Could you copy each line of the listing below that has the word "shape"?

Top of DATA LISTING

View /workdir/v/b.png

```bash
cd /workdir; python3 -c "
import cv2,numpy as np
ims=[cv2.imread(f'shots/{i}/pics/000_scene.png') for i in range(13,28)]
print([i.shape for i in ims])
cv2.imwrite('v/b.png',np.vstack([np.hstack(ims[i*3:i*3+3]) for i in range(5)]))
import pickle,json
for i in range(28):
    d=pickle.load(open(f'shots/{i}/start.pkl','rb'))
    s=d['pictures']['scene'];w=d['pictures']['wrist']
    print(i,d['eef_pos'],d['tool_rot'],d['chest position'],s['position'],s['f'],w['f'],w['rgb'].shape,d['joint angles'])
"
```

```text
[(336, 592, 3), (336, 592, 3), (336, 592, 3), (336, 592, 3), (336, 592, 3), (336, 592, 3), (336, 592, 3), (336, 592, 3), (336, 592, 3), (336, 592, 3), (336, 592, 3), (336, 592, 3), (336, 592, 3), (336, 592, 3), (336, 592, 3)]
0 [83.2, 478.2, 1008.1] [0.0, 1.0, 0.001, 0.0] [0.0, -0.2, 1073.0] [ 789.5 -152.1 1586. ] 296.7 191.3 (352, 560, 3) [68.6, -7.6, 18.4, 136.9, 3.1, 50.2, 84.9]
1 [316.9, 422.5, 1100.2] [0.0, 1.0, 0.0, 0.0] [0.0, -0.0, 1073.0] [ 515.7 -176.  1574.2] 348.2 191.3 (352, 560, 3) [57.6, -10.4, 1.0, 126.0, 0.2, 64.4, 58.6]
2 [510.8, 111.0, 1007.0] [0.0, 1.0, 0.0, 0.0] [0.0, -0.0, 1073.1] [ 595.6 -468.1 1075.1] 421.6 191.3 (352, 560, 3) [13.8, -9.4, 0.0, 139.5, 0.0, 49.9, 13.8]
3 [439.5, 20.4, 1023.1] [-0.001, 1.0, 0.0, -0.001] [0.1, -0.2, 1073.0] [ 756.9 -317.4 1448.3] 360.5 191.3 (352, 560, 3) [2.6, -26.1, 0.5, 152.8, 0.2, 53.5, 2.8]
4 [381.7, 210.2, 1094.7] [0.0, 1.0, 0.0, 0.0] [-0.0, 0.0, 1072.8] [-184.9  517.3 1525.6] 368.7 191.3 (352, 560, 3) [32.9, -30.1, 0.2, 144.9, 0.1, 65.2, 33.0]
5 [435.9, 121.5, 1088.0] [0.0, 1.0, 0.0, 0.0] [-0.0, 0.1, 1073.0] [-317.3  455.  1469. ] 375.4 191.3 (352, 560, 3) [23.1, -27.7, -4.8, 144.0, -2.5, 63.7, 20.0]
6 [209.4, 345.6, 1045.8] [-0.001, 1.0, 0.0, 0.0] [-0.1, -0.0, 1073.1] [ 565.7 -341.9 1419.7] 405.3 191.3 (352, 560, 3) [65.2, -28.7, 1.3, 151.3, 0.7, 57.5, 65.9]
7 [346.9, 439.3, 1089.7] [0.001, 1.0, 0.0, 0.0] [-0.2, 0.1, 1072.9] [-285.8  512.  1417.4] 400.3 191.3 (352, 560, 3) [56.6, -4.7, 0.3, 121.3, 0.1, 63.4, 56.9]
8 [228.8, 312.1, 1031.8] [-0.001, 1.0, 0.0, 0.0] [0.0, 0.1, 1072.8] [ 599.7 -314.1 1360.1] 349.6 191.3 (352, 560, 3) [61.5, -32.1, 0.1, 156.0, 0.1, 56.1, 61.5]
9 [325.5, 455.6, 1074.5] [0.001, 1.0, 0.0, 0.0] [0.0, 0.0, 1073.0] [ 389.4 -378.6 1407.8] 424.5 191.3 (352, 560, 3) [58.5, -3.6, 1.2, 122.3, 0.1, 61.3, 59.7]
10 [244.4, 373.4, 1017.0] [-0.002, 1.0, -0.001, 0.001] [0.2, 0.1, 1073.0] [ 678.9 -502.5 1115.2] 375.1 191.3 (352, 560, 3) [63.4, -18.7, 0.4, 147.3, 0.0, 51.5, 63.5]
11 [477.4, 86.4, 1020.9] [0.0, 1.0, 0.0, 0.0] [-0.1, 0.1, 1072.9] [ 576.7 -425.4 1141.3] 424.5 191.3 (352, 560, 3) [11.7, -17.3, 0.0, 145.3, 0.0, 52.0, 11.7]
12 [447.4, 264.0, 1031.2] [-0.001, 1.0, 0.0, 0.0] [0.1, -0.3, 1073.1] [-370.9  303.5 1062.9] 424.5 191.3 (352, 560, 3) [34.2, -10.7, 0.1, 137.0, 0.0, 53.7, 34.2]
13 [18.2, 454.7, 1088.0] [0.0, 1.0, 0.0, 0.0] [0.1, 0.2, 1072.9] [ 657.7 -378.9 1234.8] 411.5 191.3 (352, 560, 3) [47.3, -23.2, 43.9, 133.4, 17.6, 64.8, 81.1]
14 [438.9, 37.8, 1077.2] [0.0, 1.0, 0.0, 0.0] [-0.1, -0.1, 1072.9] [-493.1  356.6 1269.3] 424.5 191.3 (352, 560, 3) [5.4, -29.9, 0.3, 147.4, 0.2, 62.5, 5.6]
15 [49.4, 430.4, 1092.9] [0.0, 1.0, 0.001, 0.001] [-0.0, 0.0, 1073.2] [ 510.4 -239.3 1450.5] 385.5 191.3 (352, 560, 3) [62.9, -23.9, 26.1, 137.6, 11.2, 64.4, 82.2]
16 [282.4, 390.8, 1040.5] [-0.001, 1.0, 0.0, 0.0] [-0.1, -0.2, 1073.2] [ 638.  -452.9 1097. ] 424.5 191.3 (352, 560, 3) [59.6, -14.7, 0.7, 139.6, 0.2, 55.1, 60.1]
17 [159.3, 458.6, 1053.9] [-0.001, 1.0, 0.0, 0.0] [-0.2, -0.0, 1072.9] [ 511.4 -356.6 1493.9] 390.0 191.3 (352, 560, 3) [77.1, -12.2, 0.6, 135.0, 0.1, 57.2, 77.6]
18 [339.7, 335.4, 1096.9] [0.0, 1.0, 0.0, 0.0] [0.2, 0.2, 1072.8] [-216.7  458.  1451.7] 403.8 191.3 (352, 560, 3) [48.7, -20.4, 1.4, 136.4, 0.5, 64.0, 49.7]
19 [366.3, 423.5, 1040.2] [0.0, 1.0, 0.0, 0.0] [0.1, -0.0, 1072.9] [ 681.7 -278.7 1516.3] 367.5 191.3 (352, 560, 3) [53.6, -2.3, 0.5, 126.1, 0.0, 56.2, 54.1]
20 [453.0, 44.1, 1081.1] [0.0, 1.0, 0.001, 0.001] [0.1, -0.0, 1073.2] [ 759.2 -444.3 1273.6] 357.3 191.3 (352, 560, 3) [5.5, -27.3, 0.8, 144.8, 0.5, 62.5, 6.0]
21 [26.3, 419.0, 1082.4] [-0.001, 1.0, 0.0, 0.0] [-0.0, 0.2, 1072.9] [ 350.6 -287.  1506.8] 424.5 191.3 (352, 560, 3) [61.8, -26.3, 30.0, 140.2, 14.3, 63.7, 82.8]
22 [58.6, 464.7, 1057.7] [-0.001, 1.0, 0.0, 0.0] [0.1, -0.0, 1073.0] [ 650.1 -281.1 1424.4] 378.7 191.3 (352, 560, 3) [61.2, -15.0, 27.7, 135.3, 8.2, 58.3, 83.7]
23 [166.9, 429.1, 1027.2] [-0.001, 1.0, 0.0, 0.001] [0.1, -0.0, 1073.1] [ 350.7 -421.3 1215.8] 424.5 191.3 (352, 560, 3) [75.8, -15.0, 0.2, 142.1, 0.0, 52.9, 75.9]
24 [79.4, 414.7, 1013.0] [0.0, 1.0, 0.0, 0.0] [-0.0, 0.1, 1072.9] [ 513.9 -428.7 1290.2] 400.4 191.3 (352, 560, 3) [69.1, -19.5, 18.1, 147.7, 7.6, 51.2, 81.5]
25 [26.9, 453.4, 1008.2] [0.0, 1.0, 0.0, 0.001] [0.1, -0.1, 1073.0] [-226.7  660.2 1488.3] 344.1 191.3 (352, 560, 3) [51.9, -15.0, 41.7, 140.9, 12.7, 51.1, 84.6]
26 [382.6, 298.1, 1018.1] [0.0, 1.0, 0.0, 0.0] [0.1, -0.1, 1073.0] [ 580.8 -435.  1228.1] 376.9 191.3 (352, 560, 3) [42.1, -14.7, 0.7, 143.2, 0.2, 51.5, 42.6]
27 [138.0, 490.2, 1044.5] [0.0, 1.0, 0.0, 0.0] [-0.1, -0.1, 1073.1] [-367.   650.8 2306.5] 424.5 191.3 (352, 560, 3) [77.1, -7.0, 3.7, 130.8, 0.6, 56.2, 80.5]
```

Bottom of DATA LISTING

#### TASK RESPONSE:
print([i.shape for i in ims])
    print(i,d['eef_pos'],d['tool_rot'],d['chest position'],s['position'],s['f'],w['f'],w['rgb'].shape,d['joint angles'])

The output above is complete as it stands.